注:我々の以前の研究9では、我々は組換えが互いの30 kbpの範囲内の遺伝子間でそれほど頻繁に発生する傾向があることがわかった。したがって、下流の解析のために、正規化およびスコア生成後に、私たちはお互いの30 kbpの範囲内の遺伝子間の相互作用を除去します。兵自身に加えて、遺伝子の組の間の機能的関係は二つの遺伝子のGIプロファイルがどの程度似ているかを見て調べることができます。遺伝子のGIプロファイルは外のゲノム内のすべての他の遺伝子と、その遺伝子のすべての相互作用の集合である遺伝子の連鎖エリア。機能的に同様の遺伝子は遺伝的相互作用プロファイル12、25の高い相関を持つ傾向にあります。このように、実験的なデータセット内のすべての遺伝子の相関係数を計算することにより、1つでも染色体上に互いに近接して横たわっている遺伝子間の機能的関係を調査するためeSGAを使用することができます。

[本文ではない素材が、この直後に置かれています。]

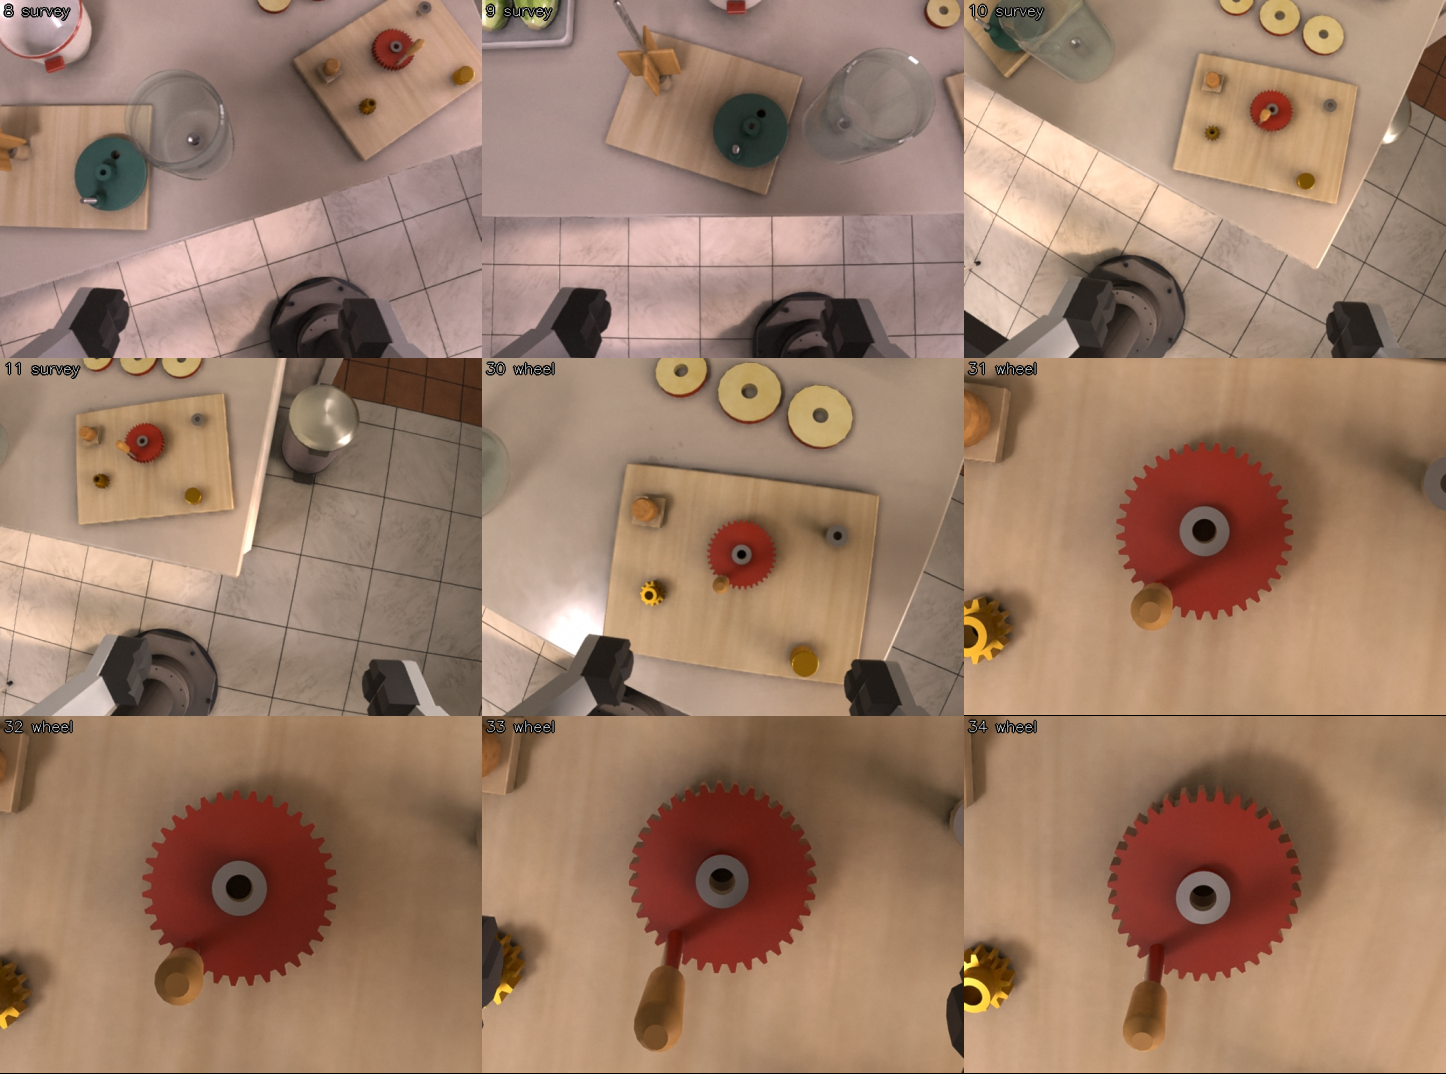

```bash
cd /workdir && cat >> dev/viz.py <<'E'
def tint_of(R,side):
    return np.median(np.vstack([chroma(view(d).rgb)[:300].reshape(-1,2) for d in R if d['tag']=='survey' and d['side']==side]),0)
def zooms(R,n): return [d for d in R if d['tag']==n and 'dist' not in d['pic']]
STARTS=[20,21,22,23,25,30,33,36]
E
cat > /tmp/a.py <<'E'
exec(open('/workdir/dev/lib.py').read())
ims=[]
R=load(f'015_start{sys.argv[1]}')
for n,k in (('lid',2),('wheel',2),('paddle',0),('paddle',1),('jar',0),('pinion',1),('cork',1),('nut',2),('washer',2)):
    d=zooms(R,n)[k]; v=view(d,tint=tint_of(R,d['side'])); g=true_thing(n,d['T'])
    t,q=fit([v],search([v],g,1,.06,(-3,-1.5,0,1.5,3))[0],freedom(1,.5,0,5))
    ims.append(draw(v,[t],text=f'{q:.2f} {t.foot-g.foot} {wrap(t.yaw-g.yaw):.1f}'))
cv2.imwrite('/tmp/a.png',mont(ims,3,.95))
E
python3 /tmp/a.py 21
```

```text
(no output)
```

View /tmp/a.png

GIs reveal functional relationships between genes. Similarly, since genes in the same pathway display similar GI patterns and the GI profile similarity represents the congruency of phenotypes, we can group functionally related genes into pathways by clustering their GI profiles. Integrating GI and GI correlation networks with physical interaction information or other association data, such as genomic context (GC) relationships can also reveal the organization of higher-order functional modules that define core biological systems (and system crosstalk) in bacteria. For example, as with yeast4, 6, 7, 26, E. coli gene pairs exhibiting alleviating interactions that also have highly correlated GI profiles tend to encode proteins that are either physically associated (e.g. form a complex; Figure 4a) or that act coherently in a common biochemical pathway (e.g. components in a linear cascade). A representative example is shown in Figure 4b, where the components of the functionally redundant Isc and Suf pathways, which jointly participate in the essential Fe-S biosynthesis process, form distinct clusters that are linked together by extensive aggravating interactions (i.e. synthetic lethality). A statistical measure (e.g. hypergeometric distribution function27) can be used on GI or GI correlation data to find significant enrichment for interactions between and within pathways (Figure 4c). Cluster analysis can also be applied to functional networks derived using eSGA to predict the functions of genes lacking annotations5, 6, 9, 28-30 (Figure 4d). Since clustering algorithms vary, however, putative functional assignments determined through clustering require independent experimental verification.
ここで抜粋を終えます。